Singapour, ville-état d’un peu plus de sept cents kilomètres carrés, occupant pour l’essentiel une grande île, à peine détachée du sud de la Malaisie. Le pays, entremêlant hauts immeubles modernes et jardins, est connu pour le miracle économique qui l’a propulsé de l’avant dans les années 1970, suite à sa prise d’indépendance. De ces luxueuses prouesses architecturales, toutefois, on ne verra rien : le réalisateur autochtone Yeo Siew Hua, philosophe de formation, préfère explorer l’envers du décor et s’immerger dans l’univers cosmopolite des ouvriers - essentiellement chinois, mais aussi malaisiens ou bangladais - qui ont fait pousser cette ville sur le sol insulaire et continuent d’étendre son territoire, à grand renfort de tonnes de sable déversées.
Le mode d’approche adopté est celui de l’enquête : Lok (l’acteur singapourien Peter Yu) est chargé d’enquêter sur la disparition de deux ouvriers, le Chinois Wang (Liu Xiaoyi) et le Bangladais Ajit (Ishtiaque Zico). Un long flash-back brouillant les temporalités permet de découvrir la naissance de leur amitié, à l’occasion d’une blessure à la main de Wang, temporairement contraint de limiter son activité à la conduite du petit camion transportant les ouvriers bangladais ; suivent les dérives à deux, les confidences, les aveux d’un désir de retour au pays, celui-ci étant rendu impossible par la confiscation du passeport par l’employeur ; seule la danse, comme une transe, permet de se soustraire à une vie prise au piège... La danse, ou la virtualité des jeux vidéos, offerts aux insomnies des ouvriers, dans le cybercafé permanent tenu par la fascinante Mindy (Luna Kwok), juste en face de leur dortoir.

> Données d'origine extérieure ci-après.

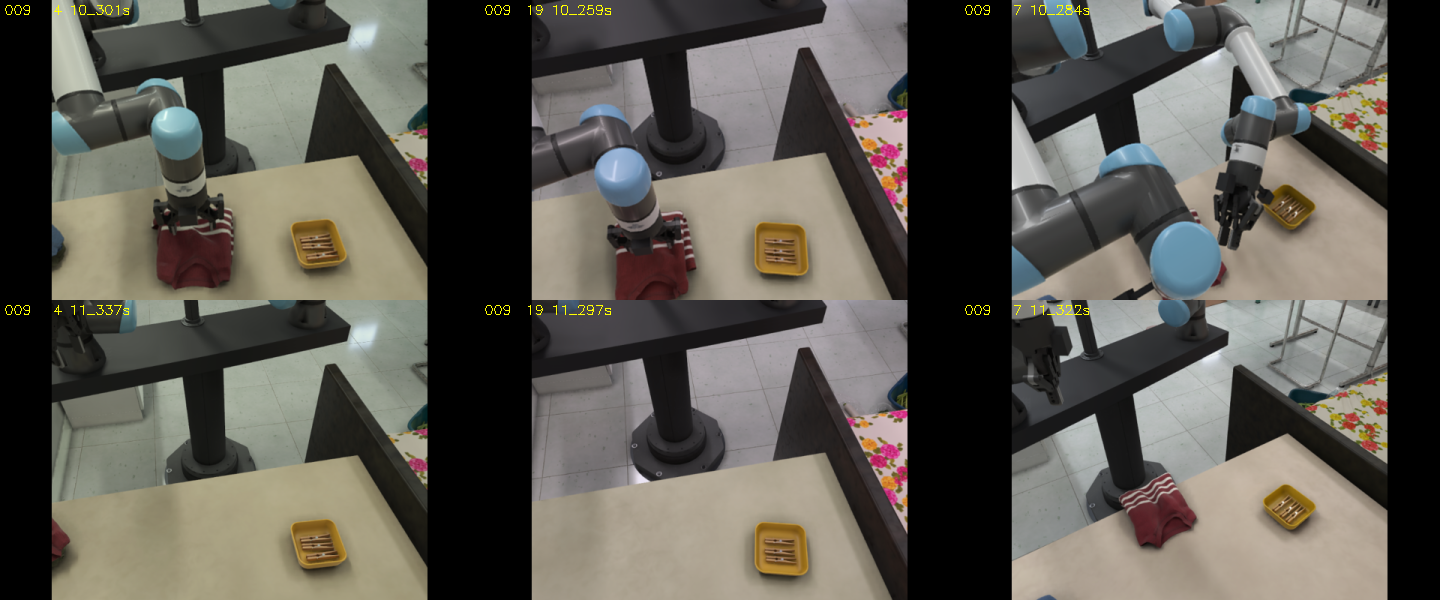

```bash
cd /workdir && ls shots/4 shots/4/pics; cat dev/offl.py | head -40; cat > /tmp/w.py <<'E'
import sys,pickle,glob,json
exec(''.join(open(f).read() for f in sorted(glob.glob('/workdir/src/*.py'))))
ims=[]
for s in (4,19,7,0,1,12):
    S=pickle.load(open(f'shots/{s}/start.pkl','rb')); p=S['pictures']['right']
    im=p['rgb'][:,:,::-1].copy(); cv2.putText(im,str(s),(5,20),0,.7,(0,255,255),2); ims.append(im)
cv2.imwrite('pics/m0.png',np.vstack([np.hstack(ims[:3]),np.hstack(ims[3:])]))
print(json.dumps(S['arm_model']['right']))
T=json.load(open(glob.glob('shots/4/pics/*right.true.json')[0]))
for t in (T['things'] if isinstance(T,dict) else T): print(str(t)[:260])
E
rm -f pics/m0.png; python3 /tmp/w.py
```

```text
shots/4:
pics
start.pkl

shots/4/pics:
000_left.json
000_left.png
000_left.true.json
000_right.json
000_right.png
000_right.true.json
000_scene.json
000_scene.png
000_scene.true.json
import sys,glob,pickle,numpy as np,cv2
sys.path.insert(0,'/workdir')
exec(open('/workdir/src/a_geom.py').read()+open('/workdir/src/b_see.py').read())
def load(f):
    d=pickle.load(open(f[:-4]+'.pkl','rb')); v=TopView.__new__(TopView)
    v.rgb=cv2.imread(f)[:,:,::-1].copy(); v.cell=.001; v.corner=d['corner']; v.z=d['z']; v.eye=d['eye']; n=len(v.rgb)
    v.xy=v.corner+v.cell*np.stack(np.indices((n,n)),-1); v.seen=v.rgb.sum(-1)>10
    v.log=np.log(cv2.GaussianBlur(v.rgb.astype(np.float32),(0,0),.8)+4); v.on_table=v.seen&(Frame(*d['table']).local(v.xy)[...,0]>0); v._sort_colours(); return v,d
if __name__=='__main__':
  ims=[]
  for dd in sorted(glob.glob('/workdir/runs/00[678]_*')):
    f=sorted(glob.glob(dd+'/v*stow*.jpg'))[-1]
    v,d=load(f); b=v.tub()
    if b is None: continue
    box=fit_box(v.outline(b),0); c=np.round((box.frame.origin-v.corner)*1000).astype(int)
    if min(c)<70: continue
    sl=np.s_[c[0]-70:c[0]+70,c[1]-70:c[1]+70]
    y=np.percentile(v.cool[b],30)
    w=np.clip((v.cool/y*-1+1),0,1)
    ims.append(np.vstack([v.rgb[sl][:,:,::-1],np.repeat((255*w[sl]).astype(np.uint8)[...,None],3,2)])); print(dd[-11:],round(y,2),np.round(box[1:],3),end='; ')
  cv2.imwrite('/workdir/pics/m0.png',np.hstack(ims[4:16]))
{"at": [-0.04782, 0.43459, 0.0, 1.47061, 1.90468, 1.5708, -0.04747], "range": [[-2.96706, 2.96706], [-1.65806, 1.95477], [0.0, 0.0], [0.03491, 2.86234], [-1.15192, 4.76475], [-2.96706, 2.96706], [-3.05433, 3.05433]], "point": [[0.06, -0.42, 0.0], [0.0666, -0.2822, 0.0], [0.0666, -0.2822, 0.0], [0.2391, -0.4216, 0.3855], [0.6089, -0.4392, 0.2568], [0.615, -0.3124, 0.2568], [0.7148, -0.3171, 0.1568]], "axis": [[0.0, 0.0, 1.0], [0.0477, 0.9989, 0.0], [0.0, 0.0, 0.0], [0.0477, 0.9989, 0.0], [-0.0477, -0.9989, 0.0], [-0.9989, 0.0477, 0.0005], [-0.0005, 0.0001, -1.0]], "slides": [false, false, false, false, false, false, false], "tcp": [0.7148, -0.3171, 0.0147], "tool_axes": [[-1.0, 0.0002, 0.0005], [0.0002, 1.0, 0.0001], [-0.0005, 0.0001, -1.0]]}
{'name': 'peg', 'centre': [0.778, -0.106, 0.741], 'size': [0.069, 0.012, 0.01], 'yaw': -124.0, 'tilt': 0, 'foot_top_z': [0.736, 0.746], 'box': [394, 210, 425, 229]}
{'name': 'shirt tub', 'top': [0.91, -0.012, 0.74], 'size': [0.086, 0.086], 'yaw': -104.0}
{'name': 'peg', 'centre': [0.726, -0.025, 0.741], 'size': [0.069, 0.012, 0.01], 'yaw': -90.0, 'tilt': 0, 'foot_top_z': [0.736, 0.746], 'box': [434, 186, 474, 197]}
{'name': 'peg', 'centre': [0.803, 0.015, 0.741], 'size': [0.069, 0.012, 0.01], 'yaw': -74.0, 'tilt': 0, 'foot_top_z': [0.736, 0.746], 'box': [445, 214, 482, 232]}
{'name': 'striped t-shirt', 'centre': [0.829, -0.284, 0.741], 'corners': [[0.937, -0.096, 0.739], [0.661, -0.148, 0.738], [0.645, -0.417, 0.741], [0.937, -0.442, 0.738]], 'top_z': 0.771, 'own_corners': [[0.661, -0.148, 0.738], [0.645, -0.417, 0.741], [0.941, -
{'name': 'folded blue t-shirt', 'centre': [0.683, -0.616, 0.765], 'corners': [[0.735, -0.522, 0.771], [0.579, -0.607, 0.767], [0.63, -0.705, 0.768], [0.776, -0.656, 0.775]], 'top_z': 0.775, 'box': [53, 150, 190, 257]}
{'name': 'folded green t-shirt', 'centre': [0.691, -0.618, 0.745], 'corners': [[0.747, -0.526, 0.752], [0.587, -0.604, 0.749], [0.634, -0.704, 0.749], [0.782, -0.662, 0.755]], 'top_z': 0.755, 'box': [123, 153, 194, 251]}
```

Mais le virtuel l’est-il totalement, lorsqu’un mystérieux partenaire de jeu semble en connaître plus sur les joueurs et ceux qui les entourent que s’il était leur propre démiurge ? D’ailleurs, qu’est-ce que disparaître, qu’est-ce même que passer pour mort, sur un territoire où un nouveau déversement de sable, venu d’un pays voisin, crée une nouvelle île, un nouvel espace où élaborer une nouvelle vie, encore un peu plus enclose, un peu plus prisonnière des financiers qui la tiennent en leur pouvoir ? Que sont le virtuel, le rêve, le délire et le réel, dans un pays qui s’invente ainsi progressivement et, pareil à une pieuvre, pousse ses tentacules toujours un peu plus avant, empiétant toujours davantage sur le territoire de la mer ? Les individus eux-mêmes parviendront-ils à rester clairement et fermement distincts les uns des autres ou bien, à marcher dans les pas de l’un, l’autre ne finira-t-il pas par se laisser lui-même totalement happer, absorber ?...
Par ce long-métrage aux images somptueuses, dans des couleurs désaturées qui disent l’effacement des limites, et grâce à une équipe technique virtuose, qui reflète le cosmopolitisme des acteurs et l’élargit même à d’autres pays d’Asie ou d’Europe, Yeo Siew Hua, sous le couvert d’un film policier et psychologique, nous convie à une belle méditation, questionnant à la fois certaines pointes de notre monde moderne et les spécificités d’un pays, peut-être plus universelles qu’il n’y paraît.